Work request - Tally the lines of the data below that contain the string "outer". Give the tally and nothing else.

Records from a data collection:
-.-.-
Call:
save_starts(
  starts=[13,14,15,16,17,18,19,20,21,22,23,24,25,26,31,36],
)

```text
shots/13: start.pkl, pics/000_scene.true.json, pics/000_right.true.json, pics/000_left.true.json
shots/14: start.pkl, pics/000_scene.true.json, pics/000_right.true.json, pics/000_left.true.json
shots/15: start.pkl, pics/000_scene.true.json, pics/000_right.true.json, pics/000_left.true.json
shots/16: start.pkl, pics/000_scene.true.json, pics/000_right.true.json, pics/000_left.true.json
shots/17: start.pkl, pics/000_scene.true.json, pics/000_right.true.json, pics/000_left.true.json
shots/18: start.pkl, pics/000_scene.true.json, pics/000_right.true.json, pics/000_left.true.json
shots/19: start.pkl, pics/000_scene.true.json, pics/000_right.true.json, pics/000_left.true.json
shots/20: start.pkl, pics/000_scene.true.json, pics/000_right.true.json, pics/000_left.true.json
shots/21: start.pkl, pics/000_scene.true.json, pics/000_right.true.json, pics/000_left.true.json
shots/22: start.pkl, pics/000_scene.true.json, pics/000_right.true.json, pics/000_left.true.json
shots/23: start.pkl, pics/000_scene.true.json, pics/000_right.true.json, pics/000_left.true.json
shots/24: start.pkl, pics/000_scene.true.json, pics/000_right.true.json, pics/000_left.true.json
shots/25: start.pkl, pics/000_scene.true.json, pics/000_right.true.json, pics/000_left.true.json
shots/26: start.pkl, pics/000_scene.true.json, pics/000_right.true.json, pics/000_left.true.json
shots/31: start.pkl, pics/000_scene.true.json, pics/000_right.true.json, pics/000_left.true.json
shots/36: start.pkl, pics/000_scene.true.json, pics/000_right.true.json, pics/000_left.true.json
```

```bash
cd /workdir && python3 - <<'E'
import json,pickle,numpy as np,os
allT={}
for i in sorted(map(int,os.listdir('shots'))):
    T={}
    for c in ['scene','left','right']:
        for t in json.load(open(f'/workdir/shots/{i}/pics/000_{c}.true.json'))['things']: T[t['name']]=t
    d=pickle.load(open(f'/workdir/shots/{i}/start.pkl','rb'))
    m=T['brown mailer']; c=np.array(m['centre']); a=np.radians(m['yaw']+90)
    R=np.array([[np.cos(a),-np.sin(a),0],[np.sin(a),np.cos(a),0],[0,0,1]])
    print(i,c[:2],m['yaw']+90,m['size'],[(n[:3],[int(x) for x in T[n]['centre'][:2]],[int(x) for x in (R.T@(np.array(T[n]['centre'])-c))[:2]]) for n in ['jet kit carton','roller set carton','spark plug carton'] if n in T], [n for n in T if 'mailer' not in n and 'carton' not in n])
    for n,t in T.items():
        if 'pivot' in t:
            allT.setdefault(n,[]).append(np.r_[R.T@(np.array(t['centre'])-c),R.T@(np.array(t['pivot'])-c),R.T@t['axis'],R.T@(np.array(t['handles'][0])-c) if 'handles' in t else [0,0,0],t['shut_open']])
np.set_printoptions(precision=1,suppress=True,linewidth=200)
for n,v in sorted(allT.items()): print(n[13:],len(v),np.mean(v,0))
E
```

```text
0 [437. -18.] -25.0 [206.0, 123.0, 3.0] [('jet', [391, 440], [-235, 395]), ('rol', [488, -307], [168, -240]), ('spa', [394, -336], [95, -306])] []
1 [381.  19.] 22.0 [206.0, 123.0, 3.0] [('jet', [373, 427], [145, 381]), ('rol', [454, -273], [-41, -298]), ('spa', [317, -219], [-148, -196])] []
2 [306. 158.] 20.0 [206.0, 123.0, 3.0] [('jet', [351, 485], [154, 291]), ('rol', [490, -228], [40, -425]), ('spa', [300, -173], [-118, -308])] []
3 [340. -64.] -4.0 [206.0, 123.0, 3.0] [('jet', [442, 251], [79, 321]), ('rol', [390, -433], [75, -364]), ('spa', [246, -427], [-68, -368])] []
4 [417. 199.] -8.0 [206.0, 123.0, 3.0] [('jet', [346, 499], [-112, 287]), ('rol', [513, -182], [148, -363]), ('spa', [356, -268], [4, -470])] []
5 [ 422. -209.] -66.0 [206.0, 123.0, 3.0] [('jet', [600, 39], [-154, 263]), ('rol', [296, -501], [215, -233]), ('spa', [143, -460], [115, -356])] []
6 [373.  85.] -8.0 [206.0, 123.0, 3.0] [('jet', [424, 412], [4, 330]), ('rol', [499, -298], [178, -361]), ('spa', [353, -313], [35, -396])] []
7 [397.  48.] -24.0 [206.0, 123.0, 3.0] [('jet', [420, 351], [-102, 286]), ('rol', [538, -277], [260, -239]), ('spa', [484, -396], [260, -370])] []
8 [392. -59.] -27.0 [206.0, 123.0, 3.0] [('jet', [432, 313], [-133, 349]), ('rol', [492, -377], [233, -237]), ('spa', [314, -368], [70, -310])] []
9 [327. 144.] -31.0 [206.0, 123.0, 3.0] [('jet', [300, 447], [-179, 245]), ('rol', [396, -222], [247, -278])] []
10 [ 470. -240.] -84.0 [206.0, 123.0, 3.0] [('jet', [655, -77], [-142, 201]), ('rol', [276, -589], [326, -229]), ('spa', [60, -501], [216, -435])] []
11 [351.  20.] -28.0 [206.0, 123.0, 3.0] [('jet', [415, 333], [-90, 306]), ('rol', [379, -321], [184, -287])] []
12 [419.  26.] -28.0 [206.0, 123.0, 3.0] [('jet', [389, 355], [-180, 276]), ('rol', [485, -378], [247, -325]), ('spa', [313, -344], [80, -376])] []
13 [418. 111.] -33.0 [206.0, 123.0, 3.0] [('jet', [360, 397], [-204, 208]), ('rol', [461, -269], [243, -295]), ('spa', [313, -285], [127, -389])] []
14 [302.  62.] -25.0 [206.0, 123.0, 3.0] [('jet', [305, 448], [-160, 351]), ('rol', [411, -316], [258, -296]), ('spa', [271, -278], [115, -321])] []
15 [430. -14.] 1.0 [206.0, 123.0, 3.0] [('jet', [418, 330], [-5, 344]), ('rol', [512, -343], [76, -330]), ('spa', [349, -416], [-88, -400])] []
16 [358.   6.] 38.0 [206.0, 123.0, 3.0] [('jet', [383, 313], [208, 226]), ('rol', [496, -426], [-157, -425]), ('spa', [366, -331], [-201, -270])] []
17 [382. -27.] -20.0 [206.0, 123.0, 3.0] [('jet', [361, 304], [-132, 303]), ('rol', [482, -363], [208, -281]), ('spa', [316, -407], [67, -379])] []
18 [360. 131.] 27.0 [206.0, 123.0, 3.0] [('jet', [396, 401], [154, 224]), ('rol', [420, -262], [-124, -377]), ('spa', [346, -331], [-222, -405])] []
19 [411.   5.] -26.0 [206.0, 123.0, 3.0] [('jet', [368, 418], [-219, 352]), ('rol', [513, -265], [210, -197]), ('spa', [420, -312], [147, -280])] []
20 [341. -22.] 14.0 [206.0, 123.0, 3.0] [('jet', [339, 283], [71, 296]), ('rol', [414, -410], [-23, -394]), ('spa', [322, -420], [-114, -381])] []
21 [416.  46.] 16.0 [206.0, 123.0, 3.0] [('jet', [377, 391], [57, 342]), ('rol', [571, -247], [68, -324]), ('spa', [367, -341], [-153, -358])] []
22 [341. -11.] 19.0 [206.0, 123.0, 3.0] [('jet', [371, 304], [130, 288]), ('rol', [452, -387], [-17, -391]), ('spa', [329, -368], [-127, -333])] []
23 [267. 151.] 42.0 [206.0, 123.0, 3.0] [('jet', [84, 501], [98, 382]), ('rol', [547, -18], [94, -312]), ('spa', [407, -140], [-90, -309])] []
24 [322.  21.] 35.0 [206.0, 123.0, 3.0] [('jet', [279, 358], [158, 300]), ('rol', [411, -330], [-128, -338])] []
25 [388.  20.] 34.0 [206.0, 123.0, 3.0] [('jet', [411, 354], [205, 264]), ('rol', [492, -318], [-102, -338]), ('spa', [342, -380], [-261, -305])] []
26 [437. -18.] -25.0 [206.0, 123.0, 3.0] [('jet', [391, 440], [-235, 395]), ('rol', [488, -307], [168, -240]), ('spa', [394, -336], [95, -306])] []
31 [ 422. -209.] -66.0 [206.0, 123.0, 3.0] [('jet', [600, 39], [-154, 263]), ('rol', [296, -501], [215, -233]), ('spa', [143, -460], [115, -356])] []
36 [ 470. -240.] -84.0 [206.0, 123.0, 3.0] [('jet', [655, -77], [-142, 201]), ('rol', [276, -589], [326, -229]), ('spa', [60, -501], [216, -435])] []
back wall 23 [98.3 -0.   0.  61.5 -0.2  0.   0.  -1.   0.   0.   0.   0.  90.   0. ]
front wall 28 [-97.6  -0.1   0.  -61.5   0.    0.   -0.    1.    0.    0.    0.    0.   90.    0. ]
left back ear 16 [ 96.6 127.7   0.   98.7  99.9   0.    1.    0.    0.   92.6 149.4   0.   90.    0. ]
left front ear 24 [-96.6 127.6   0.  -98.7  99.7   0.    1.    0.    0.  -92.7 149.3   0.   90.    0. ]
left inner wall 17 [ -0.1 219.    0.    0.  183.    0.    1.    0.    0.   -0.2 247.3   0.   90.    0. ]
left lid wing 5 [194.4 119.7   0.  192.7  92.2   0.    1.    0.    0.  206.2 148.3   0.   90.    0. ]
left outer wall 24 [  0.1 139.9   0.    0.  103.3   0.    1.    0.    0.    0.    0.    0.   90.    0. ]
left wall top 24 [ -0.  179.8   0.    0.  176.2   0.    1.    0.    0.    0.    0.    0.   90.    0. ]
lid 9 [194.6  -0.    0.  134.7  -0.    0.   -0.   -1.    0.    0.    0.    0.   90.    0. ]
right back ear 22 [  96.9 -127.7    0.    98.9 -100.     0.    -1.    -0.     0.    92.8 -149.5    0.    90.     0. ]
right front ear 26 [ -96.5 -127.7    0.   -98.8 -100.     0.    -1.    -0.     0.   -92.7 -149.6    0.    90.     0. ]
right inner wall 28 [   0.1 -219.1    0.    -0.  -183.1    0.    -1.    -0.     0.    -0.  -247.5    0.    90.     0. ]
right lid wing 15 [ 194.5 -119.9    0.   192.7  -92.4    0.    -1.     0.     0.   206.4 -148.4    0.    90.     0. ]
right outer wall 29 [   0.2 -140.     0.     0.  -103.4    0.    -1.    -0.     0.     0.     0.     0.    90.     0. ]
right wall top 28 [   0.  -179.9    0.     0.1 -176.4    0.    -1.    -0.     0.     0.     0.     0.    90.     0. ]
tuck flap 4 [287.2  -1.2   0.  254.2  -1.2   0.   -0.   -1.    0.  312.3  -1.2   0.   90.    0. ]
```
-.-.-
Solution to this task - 2